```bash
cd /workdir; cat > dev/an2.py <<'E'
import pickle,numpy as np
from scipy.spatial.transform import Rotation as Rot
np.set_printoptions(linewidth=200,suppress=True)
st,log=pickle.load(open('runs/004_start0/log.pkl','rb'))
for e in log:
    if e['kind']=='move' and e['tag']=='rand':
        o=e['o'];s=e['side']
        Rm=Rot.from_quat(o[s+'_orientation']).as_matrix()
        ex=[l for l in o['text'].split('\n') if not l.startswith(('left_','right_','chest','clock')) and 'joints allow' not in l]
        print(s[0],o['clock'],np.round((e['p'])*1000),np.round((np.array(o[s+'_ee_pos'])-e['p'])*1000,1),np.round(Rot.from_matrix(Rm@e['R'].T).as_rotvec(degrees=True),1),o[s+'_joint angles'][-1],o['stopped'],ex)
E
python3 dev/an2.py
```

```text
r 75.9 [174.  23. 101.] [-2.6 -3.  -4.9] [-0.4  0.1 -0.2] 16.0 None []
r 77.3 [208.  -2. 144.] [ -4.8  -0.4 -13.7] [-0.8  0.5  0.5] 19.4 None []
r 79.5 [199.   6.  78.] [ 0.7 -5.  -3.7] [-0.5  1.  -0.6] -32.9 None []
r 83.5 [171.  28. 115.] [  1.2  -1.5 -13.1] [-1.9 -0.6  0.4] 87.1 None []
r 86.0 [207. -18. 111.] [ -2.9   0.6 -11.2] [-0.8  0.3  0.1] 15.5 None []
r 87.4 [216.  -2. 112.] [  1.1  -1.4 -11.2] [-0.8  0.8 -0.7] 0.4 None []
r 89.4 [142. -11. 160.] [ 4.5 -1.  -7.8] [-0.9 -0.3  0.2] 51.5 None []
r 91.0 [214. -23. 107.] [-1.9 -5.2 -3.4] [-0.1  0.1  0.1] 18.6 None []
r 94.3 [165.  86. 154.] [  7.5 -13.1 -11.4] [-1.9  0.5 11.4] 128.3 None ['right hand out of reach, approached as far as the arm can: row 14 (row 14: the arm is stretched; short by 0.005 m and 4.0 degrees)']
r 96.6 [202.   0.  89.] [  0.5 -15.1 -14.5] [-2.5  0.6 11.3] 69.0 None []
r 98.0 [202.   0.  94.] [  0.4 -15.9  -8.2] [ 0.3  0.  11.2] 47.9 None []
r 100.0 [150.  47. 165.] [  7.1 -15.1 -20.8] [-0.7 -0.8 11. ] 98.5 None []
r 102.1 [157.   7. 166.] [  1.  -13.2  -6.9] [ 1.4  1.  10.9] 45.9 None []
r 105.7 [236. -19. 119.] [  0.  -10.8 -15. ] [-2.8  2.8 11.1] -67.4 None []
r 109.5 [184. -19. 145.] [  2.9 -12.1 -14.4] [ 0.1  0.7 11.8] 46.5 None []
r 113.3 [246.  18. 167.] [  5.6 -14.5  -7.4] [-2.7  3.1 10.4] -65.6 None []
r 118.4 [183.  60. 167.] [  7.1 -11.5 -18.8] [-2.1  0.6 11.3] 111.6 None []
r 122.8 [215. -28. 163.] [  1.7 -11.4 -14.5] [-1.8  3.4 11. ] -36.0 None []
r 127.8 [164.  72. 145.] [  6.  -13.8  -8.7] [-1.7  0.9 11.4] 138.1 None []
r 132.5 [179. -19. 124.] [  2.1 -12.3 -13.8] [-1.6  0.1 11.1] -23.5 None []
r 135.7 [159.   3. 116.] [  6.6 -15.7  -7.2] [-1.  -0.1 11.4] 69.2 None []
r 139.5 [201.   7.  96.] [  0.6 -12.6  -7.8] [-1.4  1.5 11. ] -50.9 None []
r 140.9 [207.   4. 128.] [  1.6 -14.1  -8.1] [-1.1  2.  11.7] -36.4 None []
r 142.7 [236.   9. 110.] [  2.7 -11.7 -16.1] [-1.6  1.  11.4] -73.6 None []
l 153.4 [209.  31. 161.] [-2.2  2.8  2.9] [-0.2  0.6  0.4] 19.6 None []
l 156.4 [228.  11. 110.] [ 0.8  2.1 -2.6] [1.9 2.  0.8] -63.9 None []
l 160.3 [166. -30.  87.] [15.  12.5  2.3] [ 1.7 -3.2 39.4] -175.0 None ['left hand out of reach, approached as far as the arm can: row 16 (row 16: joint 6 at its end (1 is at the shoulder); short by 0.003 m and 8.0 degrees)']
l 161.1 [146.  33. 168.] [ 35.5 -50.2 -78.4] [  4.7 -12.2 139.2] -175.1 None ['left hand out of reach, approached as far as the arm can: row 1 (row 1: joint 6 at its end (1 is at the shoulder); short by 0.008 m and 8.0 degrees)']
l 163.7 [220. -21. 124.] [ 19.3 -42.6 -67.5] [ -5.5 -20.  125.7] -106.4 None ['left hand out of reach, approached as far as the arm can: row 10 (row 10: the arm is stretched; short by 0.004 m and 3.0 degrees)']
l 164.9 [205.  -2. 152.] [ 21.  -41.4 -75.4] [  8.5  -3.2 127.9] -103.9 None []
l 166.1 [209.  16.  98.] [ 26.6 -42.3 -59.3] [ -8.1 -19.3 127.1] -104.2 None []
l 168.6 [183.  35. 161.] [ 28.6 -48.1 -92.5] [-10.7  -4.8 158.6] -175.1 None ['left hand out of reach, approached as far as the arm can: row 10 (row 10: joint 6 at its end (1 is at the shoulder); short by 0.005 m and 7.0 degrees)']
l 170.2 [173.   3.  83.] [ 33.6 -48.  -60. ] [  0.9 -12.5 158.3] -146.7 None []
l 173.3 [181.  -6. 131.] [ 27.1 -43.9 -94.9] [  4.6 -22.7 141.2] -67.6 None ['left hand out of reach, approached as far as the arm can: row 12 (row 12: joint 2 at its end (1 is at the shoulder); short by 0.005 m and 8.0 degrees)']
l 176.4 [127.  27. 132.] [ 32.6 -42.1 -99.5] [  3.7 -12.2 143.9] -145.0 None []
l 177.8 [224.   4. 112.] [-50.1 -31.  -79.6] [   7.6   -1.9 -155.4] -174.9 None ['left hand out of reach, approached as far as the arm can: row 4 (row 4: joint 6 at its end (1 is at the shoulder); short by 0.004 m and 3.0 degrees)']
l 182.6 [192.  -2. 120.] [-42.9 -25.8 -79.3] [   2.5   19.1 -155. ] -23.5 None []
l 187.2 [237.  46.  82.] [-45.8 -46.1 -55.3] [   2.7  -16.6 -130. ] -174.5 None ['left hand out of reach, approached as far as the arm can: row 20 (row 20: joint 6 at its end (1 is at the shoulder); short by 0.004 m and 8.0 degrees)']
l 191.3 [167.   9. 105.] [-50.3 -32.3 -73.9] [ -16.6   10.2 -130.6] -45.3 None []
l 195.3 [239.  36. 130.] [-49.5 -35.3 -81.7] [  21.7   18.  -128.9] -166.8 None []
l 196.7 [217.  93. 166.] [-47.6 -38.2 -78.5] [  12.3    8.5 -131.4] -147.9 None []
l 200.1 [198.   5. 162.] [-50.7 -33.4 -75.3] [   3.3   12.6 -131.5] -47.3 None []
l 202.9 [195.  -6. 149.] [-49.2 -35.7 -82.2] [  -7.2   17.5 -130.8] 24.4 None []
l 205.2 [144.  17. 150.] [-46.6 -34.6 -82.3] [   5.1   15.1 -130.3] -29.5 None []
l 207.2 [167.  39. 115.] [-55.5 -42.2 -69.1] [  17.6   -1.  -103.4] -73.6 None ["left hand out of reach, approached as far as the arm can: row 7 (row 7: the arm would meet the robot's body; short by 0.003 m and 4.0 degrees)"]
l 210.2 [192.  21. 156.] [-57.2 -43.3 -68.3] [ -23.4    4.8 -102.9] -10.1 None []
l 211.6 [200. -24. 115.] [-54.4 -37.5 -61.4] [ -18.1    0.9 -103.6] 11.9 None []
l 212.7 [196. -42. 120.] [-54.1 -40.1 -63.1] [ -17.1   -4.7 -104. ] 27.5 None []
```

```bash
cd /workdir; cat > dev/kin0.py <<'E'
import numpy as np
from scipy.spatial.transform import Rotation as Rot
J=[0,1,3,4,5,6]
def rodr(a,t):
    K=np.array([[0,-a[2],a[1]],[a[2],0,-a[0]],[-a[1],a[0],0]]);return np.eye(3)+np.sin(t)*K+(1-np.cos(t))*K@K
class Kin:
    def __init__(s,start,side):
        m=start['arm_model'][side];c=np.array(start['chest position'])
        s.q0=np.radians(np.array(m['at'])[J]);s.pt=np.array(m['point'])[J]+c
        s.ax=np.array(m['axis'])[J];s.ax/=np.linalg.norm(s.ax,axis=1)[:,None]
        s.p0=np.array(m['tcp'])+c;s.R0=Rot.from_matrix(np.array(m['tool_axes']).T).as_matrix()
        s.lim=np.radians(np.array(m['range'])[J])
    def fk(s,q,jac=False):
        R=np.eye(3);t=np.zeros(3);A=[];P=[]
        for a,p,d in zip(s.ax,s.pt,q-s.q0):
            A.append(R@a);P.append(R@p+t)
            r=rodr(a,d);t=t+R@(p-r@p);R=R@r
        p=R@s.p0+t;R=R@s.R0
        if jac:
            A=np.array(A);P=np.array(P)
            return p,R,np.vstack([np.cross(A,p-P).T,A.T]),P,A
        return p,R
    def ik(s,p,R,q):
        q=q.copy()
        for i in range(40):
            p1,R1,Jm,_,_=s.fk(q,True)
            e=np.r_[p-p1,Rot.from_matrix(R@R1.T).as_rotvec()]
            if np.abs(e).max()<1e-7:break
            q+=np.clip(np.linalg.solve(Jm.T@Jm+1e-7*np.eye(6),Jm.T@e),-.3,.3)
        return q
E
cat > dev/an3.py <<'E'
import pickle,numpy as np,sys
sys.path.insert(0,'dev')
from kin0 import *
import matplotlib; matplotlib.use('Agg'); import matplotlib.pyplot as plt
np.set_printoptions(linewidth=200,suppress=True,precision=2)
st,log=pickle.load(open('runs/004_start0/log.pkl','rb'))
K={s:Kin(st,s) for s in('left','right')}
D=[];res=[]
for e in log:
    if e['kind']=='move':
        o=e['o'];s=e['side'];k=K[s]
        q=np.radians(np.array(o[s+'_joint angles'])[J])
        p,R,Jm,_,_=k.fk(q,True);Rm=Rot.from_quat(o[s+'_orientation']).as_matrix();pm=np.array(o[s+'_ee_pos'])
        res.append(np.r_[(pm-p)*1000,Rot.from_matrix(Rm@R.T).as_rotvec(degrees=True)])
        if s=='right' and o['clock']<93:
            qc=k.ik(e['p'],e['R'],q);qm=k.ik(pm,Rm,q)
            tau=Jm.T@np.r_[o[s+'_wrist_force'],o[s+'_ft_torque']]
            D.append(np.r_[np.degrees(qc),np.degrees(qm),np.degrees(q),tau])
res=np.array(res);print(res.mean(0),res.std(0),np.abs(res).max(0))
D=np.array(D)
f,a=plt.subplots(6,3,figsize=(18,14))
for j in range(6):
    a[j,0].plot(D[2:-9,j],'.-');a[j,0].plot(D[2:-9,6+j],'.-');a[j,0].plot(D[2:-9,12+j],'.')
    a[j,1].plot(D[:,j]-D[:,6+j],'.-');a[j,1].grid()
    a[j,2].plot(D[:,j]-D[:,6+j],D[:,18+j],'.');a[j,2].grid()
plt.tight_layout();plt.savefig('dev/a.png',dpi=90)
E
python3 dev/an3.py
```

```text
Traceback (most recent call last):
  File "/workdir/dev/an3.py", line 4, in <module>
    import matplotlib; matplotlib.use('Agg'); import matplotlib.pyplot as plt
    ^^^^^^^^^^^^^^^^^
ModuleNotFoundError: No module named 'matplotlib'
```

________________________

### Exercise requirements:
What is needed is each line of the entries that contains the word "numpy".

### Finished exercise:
import pickle,numpy as np
import numpy as np
import pickle,numpy as np,sys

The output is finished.